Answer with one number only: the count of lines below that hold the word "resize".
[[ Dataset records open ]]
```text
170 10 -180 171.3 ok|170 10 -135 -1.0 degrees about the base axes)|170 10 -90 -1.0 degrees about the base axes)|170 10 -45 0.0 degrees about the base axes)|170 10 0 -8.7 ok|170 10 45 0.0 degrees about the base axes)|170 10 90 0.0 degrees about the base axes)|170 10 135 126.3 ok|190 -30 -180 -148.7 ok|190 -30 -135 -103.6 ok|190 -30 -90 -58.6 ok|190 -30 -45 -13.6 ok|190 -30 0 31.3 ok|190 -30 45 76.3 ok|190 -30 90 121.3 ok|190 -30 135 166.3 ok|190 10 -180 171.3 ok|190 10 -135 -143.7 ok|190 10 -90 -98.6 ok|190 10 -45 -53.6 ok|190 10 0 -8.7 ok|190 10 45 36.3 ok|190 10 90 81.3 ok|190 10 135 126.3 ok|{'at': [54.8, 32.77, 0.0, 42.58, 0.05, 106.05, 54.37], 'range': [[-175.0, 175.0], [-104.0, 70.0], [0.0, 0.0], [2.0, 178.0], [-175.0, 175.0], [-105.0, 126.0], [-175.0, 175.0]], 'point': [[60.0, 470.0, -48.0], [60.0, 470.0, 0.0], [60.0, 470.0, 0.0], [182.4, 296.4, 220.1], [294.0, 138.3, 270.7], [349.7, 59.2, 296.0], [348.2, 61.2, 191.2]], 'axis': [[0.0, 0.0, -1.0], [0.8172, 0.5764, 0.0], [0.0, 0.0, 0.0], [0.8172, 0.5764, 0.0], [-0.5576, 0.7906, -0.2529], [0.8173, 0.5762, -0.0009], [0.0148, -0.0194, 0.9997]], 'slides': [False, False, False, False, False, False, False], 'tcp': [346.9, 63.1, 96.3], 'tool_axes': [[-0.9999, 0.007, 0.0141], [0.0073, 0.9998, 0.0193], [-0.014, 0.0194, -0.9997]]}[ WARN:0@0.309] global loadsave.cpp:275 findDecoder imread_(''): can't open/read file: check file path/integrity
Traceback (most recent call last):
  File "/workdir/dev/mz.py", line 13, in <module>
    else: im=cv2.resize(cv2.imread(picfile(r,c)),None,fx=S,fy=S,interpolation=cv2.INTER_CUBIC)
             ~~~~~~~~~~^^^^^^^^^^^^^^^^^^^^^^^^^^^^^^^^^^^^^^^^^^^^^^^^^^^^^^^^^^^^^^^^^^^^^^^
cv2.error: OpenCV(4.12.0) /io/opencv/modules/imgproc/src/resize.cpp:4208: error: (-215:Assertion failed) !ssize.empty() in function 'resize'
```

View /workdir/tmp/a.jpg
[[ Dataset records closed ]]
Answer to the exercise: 2